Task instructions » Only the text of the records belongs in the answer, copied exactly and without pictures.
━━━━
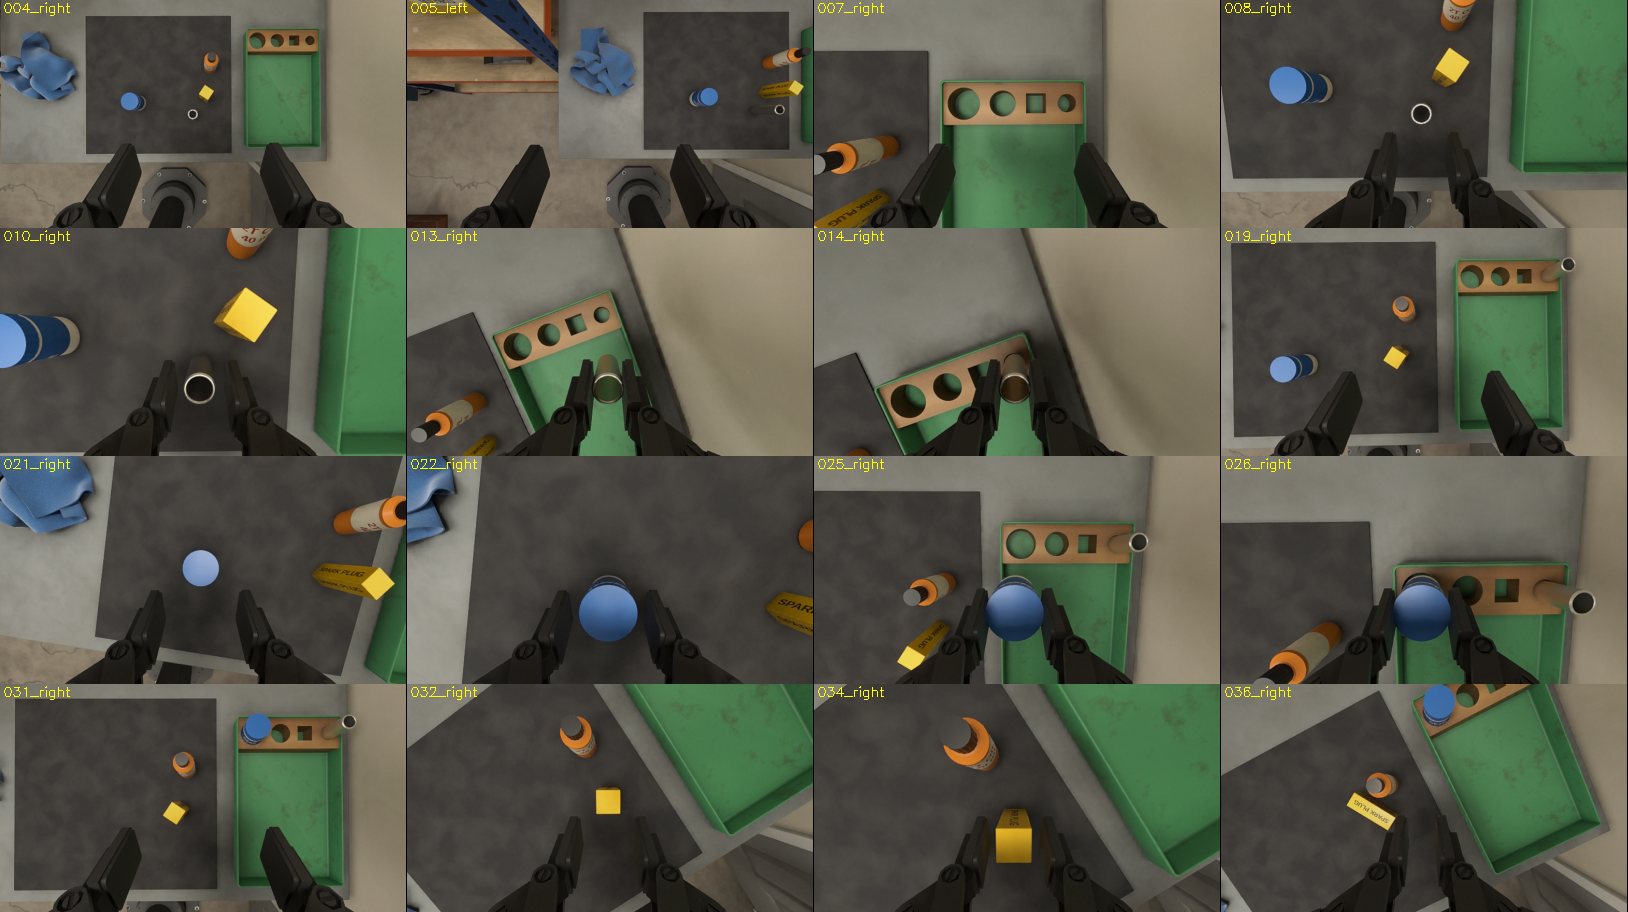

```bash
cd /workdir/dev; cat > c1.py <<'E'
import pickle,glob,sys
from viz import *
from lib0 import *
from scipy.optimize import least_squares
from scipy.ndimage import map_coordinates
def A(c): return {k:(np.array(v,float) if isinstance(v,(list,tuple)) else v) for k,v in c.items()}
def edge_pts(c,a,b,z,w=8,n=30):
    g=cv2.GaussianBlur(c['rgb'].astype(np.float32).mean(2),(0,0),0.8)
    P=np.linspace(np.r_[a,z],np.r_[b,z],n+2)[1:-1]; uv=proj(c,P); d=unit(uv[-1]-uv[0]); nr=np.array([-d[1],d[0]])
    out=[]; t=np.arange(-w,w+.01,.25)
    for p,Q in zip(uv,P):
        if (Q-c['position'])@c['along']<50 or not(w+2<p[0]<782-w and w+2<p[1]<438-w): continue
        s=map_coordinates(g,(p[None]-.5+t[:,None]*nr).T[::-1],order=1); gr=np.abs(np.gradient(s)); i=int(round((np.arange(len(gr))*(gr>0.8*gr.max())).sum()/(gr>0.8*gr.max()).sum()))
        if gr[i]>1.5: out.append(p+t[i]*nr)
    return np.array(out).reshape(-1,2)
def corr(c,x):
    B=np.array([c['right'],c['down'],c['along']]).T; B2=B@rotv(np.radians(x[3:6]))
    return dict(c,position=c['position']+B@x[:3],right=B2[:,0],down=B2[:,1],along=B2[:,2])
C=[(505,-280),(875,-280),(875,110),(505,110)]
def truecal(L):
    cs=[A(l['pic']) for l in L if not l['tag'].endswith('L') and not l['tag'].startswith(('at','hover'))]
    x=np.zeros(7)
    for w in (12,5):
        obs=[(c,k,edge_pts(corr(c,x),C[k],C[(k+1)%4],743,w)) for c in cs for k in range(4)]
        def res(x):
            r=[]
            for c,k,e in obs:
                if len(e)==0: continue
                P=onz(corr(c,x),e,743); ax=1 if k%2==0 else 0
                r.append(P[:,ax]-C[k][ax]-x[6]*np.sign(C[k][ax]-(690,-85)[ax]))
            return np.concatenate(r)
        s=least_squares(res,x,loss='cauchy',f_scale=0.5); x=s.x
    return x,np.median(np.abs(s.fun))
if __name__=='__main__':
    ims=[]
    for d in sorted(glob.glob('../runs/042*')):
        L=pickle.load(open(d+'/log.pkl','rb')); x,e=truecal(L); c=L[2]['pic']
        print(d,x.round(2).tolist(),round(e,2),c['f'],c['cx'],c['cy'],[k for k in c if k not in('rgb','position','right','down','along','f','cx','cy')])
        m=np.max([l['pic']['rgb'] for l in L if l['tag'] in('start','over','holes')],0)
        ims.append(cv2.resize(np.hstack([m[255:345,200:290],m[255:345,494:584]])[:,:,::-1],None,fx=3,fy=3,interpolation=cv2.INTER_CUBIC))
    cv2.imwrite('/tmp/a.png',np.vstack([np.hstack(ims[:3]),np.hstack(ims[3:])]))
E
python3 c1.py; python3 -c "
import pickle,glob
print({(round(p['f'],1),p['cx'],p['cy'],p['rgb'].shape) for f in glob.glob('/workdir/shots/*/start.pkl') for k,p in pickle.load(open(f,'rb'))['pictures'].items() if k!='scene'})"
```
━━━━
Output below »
```bash
cd /workdir/dev; cat > c1.py <<'E'
import pickle,glob,sys
from viz import *
from lib0 import *
from scipy.optimize import least_squares
from scipy.ndimage import map_coordinates
def A(c): return {k:(np.array(v,float) if isinstance(v,(list,tuple)) else v) for k,v in c.items()}
def edge_pts(c,a,b,z,w=8,n=30):
    g=cv2.GaussianBlur(c['rgb'].astype(np.float32).mean(2),(0,0),0.8)
    P=np.linspace(np.r_[a,z],np.r_[b,z],n+2)[1:-1]; uv=proj(c,P); d=unit(uv[-1]-uv[0]); nr=np.array([-d[1],d[0]])
    out=[]; t=np.arange(-w,w+.01,.25)
    for p,Q in zip(uv,P):
        if (Q-c['position'])@c['along']<50 or not(w+2<p[0]<782-w and w+2<p[1]<438-w): continue
        s=map_coordinates(g,(p[None]-.5+t[:,None]*nr).T[::-1],order=1); gr=np.abs(np.gradient(s)); i=int(round((np.arange(len(gr))*(gr>0.8*gr.max())).sum()/(gr>0.8*gr.max()).sum()))
        if gr[i]>1.5: out.append(p+t[i]*nr)
    return np.array(out).reshape(-1,2)
def corr(c,x):
    B=np.array([c['right'],c['down'],c['along']]).T; B2=B@rotv(np.radians(x[3:6]))
    return dict(c,position=c['position']+B@x[:3],right=B2[:,0],down=B2[:,1],along=B2[:,2])
C=[(505,-280),(875,-280),(875,110),(505,110)]
def truecal(L):
    cs=[A(l['pic']) for l in L if not l['tag'].endswith('L') and not l['tag'].startswith(('at','hover'))]
    x=np.zeros(7)
    for w in (12,5):
        obs=[(c,k,edge_pts(corr(c,x),C[k],C[(k+1)%4],743,w)) for c in cs for k in range(4)]
        def res(x):
            r=[]
            for c,k,e in obs:
                if len(e)==0: continue
                P=onz(corr(c,x),e,743); ax=1 if k%2==0 else 0
                r.append(P[:,ax]-C[k][ax]-x[6]*np.sign(C[k][ax]-(690,-85)[ax]))
            return np.concatenate(r)
        s=least_squares(res,x,loss='cauchy',f_scale=0.5); x=s.x
    return x,np.median(np.abs(s.fun))
if __name__=='__main__':
    ims=[]
    for d in sorted(glob.glob('../runs/042*')):
        L=pickle.load(open(d+'/log.pkl','rb')); x,e=truecal(L); c=L[2]['pic']
        print(d,x.round(2).tolist(),round(e,2),c['f'],c['cx'],c['cy'],[k for k in c if k not in('rgb','position','right','down','along','f','cx','cy')])
        m=np.max([l['pic']['rgb'] for l in L if l['tag'] in('start','over','holes')],0)
        ims.append(cv2.resize(np.hstack([m[255:345,200:290],m[255:345,494:584]])[:,:,::-1],None,fx=3,fy=3,interpolation=cv2.INTER_CUBIC))
    cv2.imwrite('/tmp/a.png',np.vstack([np.hstack(ims[:3]),np.hstack(ims[3:])]))
E
python3 c1.py; python3 -c "
import pickle,glob
print({(round(p['f'],1),p['cx'],p['cy'],p['rgb'].shape) for f in glob.glob('/workdir/shots/*/start.pkl') for k,p in pickle.load(open(f,'rb'))['pictures'].items() if k!='scene'})"
```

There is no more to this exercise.